I partiti dovrebbero dire che si va verso un periodo di vacche magre? Per Montezemolo si dovrebbe parlale di emergenza. Va fatto?
«Montezemolo avverte il peso delle aziende che esportano, più esposte alla crisi. Io credo sia necessario, da parte di tutti, un bagno di realismo. Questa crisi peserà di più su alcune aree, penso al Sud, e per affrontarla ci vorrebbe un governo con una propria idea su come rilanciare lo sviluppo, e che si ponga come primo obiettivo la ripresa della crescita. Certo non si potrà chiedere al salario e alle pensioni di fare una parte di sacrifici: sono già stati fatti».

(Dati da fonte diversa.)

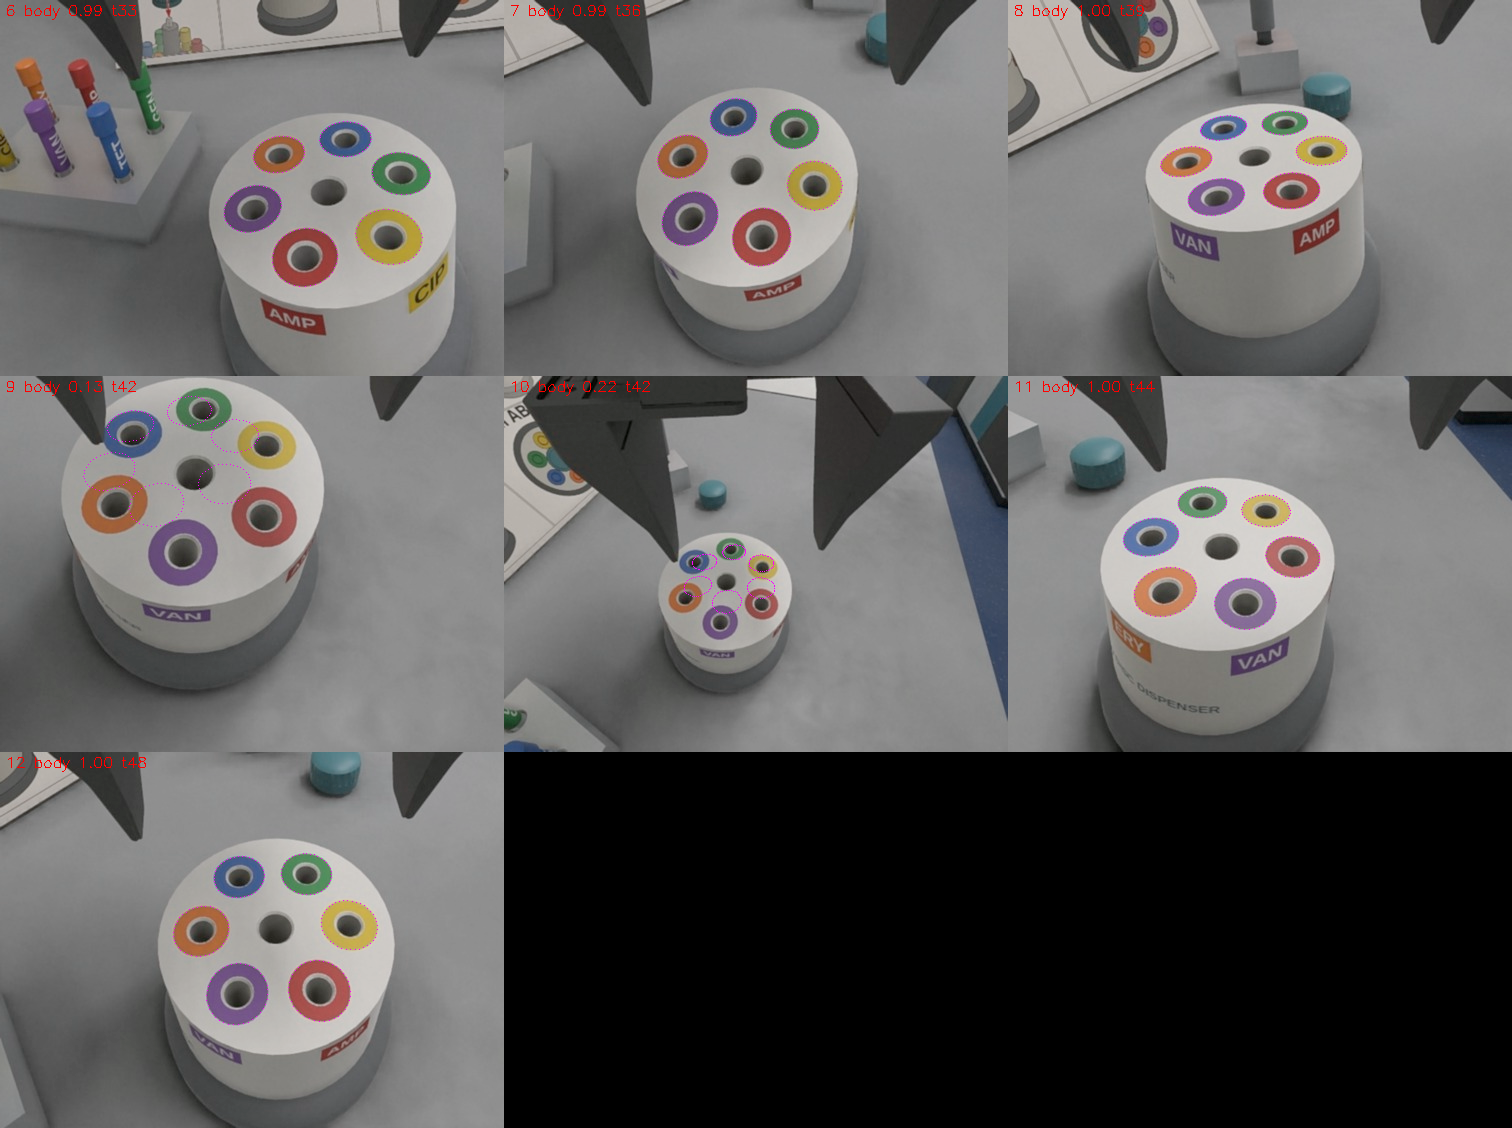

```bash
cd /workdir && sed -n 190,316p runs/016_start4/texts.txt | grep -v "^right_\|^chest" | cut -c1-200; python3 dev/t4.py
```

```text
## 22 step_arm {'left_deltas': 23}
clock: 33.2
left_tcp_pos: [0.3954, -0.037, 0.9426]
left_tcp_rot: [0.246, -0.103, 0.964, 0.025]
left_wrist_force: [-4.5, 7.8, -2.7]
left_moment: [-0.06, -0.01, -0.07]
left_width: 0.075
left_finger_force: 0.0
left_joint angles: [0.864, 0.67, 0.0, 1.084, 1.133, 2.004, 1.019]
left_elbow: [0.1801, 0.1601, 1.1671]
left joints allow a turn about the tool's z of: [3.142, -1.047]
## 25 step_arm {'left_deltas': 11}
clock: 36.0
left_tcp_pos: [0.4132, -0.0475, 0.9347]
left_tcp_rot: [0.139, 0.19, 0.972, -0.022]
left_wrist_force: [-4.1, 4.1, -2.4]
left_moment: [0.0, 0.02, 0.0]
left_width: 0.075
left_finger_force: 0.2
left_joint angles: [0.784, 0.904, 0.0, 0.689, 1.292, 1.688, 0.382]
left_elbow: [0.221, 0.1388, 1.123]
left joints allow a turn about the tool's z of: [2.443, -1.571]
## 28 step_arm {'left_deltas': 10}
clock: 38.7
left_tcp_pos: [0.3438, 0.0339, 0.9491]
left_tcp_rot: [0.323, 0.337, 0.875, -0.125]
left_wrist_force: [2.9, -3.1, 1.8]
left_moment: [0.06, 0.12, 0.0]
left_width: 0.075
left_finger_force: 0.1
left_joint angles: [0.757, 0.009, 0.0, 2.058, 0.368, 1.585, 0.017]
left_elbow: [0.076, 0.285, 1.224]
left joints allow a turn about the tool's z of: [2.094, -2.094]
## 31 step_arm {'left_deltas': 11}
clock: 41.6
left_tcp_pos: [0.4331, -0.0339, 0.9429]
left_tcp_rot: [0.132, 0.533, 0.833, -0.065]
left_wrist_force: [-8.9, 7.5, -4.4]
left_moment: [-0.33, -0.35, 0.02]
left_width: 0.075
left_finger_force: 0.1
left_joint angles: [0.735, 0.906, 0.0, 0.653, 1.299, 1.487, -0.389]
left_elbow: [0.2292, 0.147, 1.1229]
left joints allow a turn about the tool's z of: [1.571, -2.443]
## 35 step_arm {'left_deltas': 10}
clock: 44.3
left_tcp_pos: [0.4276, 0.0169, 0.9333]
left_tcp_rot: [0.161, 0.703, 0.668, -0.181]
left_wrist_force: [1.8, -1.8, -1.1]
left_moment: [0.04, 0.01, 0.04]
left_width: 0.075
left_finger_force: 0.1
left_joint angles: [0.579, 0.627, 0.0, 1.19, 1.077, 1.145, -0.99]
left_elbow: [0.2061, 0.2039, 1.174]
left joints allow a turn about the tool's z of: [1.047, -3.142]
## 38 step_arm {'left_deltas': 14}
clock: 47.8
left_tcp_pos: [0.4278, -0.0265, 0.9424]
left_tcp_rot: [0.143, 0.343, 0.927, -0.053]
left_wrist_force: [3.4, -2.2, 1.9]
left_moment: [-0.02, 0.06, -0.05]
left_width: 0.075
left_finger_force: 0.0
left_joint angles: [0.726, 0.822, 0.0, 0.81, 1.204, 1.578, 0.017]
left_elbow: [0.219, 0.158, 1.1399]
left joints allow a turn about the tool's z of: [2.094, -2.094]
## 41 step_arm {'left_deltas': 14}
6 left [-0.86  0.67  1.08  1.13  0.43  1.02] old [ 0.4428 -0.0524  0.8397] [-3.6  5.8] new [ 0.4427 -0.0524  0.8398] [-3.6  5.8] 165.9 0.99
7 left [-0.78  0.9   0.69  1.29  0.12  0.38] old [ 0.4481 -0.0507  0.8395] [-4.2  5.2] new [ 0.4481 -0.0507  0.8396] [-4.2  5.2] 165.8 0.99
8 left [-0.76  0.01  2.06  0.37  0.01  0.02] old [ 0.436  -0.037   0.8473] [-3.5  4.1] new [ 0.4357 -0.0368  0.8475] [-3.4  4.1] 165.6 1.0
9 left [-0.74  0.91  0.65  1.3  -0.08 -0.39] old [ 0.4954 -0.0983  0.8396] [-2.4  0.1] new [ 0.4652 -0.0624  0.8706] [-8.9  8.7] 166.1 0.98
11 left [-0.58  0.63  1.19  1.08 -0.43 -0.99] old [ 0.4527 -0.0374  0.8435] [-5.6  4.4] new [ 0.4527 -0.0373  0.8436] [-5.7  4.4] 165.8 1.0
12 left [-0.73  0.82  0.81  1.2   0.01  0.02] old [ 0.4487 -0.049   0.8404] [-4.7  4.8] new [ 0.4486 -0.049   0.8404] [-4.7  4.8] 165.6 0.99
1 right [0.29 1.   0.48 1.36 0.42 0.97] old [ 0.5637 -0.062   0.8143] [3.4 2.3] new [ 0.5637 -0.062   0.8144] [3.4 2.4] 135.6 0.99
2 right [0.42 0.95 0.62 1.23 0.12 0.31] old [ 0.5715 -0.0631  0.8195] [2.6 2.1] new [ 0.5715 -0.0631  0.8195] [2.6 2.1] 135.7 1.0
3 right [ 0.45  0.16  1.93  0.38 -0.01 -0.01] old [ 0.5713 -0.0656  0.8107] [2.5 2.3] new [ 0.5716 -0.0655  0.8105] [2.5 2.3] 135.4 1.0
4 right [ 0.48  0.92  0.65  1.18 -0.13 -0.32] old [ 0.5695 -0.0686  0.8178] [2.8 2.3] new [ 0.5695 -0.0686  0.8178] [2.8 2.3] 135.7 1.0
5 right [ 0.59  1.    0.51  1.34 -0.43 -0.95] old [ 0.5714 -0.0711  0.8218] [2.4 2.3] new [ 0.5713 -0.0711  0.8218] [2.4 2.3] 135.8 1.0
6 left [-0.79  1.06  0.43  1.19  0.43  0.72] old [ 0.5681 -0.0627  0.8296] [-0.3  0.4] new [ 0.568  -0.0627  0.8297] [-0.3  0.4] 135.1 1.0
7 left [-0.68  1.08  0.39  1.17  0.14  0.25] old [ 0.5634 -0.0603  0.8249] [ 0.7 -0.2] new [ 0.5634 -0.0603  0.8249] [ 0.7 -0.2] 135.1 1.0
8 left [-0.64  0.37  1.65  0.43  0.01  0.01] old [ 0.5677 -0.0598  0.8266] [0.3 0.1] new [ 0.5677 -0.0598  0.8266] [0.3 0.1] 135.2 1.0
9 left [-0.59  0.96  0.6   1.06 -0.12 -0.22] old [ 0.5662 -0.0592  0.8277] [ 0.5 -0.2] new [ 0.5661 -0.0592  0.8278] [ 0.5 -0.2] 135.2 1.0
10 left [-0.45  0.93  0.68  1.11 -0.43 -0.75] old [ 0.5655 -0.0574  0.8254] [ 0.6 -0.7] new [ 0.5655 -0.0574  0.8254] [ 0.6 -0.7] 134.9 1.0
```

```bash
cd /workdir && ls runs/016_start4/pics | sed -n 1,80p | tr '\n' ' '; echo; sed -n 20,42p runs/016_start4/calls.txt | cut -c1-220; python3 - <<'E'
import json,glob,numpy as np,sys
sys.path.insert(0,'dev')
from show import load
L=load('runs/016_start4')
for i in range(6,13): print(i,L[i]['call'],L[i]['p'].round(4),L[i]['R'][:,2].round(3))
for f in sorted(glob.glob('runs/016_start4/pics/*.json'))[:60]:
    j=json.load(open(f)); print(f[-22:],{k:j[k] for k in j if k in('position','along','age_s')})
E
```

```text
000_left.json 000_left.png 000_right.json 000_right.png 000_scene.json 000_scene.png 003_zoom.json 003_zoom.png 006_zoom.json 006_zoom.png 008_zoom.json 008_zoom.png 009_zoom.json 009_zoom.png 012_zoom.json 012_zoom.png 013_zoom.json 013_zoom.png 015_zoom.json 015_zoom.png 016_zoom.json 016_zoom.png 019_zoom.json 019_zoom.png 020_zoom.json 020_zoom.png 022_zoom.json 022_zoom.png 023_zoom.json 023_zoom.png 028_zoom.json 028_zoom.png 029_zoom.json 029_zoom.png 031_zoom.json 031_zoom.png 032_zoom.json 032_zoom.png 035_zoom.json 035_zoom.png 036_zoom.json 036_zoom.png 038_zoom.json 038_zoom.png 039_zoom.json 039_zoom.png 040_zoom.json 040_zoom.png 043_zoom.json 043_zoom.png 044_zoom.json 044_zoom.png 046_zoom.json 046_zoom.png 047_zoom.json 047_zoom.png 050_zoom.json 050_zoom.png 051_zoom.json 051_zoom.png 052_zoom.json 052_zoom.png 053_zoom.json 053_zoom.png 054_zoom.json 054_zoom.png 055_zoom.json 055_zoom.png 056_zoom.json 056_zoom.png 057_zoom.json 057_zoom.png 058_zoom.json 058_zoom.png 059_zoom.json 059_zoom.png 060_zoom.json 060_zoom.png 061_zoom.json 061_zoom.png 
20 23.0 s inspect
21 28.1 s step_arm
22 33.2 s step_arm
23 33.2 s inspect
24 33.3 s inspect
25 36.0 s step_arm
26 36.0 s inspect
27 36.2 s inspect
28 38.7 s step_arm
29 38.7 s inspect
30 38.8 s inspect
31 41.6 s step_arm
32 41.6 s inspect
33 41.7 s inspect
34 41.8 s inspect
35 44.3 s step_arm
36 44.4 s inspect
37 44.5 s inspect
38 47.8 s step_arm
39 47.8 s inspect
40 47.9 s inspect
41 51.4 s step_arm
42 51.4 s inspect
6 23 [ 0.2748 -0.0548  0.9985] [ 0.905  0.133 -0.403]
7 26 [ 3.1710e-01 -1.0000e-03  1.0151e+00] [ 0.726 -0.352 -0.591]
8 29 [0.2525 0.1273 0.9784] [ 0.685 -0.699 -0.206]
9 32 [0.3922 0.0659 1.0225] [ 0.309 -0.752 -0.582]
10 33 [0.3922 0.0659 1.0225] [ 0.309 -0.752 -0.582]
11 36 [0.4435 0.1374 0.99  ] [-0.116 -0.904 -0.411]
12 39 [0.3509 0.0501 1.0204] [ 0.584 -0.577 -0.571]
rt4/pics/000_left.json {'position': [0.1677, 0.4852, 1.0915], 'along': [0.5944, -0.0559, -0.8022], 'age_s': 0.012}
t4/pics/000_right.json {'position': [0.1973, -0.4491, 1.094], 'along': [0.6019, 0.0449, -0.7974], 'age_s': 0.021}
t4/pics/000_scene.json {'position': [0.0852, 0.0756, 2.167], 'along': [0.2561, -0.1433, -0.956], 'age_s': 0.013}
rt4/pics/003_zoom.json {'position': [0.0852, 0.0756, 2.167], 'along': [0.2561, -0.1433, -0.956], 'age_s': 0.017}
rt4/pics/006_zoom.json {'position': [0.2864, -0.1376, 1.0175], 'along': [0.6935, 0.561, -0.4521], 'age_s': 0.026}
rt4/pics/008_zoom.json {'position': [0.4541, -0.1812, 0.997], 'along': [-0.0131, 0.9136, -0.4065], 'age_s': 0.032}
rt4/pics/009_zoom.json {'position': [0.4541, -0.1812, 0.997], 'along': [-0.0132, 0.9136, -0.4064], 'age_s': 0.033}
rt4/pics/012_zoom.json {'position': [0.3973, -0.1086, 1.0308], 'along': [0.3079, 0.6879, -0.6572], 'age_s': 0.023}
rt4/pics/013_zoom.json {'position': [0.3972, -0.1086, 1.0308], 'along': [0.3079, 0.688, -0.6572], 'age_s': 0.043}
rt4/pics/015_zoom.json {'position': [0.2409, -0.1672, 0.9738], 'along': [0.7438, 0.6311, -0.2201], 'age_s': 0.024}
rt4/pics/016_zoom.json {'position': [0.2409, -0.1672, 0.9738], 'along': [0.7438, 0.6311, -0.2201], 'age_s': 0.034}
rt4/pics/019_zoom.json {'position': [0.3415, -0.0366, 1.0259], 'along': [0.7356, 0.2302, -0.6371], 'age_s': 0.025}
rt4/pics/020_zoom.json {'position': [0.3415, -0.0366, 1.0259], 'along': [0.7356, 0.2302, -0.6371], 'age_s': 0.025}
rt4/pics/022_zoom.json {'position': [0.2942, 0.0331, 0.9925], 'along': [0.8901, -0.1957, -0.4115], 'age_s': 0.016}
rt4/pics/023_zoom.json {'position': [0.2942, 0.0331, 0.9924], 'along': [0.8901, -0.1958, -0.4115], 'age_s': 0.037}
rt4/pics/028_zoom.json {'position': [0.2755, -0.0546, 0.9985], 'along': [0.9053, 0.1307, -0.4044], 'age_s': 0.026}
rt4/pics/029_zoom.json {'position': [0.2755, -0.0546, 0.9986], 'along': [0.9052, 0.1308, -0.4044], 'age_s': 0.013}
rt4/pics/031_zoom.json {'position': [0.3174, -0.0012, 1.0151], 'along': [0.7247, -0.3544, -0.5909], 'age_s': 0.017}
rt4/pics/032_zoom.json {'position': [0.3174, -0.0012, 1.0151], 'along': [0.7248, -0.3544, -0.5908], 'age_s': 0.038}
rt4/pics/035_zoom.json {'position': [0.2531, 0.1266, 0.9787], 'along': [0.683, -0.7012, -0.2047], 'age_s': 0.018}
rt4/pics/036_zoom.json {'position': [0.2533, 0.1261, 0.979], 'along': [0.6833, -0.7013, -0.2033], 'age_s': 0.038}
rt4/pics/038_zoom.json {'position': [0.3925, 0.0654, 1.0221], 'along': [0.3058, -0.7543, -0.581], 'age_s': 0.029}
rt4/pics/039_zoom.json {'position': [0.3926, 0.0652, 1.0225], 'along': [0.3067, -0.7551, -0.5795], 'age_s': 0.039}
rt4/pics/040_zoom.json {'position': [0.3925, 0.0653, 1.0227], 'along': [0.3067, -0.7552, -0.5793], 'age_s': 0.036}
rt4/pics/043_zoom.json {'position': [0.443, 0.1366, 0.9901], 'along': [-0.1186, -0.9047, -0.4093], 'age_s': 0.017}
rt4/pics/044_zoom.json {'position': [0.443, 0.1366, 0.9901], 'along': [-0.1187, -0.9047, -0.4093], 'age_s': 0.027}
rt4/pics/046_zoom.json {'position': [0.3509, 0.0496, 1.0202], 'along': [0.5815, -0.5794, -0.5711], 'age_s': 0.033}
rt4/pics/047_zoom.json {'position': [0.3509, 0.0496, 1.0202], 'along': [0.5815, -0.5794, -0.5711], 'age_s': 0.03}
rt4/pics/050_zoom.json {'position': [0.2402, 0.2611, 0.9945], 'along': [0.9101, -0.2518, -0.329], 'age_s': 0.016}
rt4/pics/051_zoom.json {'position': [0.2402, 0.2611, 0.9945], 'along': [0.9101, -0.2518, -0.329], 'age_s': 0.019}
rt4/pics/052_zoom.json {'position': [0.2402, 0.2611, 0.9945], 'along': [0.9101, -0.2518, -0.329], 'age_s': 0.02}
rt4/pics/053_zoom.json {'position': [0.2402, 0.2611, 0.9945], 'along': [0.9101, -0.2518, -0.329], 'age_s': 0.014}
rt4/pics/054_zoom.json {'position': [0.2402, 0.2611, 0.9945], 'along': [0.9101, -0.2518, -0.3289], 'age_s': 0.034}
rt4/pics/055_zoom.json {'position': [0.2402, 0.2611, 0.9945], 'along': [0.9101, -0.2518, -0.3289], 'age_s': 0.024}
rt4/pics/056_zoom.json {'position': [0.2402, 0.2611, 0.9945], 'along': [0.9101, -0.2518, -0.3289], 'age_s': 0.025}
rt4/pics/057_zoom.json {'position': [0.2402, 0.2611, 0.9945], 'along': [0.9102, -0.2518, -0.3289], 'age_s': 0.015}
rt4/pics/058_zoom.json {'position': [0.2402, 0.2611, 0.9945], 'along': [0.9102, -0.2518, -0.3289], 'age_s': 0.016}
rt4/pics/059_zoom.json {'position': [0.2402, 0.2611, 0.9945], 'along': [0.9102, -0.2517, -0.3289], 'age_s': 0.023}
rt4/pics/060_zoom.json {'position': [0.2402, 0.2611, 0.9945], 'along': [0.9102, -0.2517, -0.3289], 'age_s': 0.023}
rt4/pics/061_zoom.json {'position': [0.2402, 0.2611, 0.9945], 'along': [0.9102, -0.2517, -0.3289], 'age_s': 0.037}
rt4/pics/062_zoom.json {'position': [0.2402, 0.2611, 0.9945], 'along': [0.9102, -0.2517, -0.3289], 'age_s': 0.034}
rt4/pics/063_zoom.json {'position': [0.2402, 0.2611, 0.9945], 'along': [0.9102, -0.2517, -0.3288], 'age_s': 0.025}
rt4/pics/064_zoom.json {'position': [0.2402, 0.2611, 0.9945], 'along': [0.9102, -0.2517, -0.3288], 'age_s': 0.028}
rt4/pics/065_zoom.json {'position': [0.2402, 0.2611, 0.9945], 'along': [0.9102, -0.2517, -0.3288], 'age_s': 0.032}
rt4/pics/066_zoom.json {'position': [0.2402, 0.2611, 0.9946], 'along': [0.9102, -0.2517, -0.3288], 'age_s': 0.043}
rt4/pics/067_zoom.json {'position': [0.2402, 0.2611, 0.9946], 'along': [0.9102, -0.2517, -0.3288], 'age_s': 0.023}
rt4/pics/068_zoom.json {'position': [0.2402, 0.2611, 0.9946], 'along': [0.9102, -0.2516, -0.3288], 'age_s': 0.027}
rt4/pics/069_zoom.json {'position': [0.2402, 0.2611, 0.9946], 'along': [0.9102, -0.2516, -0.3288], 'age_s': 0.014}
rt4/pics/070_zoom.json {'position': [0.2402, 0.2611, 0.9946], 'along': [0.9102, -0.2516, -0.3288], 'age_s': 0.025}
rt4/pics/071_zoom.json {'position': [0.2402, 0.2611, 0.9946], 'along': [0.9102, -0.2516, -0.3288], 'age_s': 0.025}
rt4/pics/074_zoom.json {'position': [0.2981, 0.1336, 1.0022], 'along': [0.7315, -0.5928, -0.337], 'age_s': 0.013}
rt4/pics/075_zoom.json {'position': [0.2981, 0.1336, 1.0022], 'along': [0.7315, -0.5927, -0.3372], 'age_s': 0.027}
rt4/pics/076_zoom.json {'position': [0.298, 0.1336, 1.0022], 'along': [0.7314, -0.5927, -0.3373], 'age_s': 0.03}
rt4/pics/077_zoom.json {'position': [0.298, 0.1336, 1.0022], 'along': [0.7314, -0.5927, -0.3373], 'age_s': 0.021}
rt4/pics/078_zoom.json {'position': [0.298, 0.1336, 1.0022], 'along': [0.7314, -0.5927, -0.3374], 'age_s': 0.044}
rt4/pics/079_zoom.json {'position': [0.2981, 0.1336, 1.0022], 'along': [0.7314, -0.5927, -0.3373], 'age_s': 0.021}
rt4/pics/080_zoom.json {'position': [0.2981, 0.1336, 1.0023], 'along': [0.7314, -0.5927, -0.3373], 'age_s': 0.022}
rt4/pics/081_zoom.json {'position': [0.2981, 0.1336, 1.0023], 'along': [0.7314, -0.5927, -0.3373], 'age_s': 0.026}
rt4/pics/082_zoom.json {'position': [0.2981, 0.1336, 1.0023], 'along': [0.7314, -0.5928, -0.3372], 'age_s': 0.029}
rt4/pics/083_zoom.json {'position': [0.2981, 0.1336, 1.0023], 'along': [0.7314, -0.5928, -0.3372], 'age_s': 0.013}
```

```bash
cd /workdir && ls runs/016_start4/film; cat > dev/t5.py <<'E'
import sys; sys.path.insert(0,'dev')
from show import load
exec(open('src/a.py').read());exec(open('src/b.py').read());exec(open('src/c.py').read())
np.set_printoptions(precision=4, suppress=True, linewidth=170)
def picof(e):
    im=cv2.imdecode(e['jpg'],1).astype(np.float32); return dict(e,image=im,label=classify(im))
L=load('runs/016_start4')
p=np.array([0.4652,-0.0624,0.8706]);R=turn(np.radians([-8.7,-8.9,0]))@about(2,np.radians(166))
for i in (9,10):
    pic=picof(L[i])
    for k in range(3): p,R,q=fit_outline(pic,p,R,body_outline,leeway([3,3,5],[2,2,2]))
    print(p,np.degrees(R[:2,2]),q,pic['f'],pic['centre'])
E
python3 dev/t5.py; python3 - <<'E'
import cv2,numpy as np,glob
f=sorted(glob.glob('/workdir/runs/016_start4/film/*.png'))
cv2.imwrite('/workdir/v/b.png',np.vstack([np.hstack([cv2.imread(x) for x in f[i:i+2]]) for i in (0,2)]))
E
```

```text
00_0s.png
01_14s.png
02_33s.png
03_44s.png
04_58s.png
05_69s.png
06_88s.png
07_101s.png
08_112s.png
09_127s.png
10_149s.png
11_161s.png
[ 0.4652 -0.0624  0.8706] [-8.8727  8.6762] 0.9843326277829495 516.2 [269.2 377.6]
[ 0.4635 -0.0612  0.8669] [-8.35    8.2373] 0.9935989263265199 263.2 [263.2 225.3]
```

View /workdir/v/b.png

Come può rispondere il Paese?
«Una parte è scosso nella fiducia, sconta condizioni di vita pesanti, un’altra guarda con volontà all’uscita da questa situazione. Bisogna guardare con lo spirito di chi vuole superare i problemi. Tocca alle forze politiche, al nuovo governo indicare le strade. E le parti sociali dovranno fare le loro proposte: temo però che questa situazione possa rendere più difficile il dialogo tra sindacati e imprese. Perché le imprese continueranno a insistere ancora di più sulla produttività. E il sindacato, che pure non si sottrae a questo ragionamento, non può non avere attenzione alla crescita generale dei salari. Ci saranno margini più stretti se il governo non usa la leva fiscale per sostenere la domanda di consumi e di investimenti. In questo nuovo contesto è sbagliata la scelta di alleggerire il fisco sui patrimoni. Tutte le risorse disponibili devono sostenere quelli che un tempo si sarebbero chiamati i “produttori”, che assicurano lo sviluppo del Paese. E poi, per sostenere la domanda va fatto ordine nei sistemi a rete: i trasporti, la logistica, il sistema formativo, quello sanitario, le costruzioni, le infrastrutture che in una fase di rallentamento possono essere anticiclici. Questo presuppone un progetto per una fase che rischia di essere molto diversa da quella che ci si aspettava».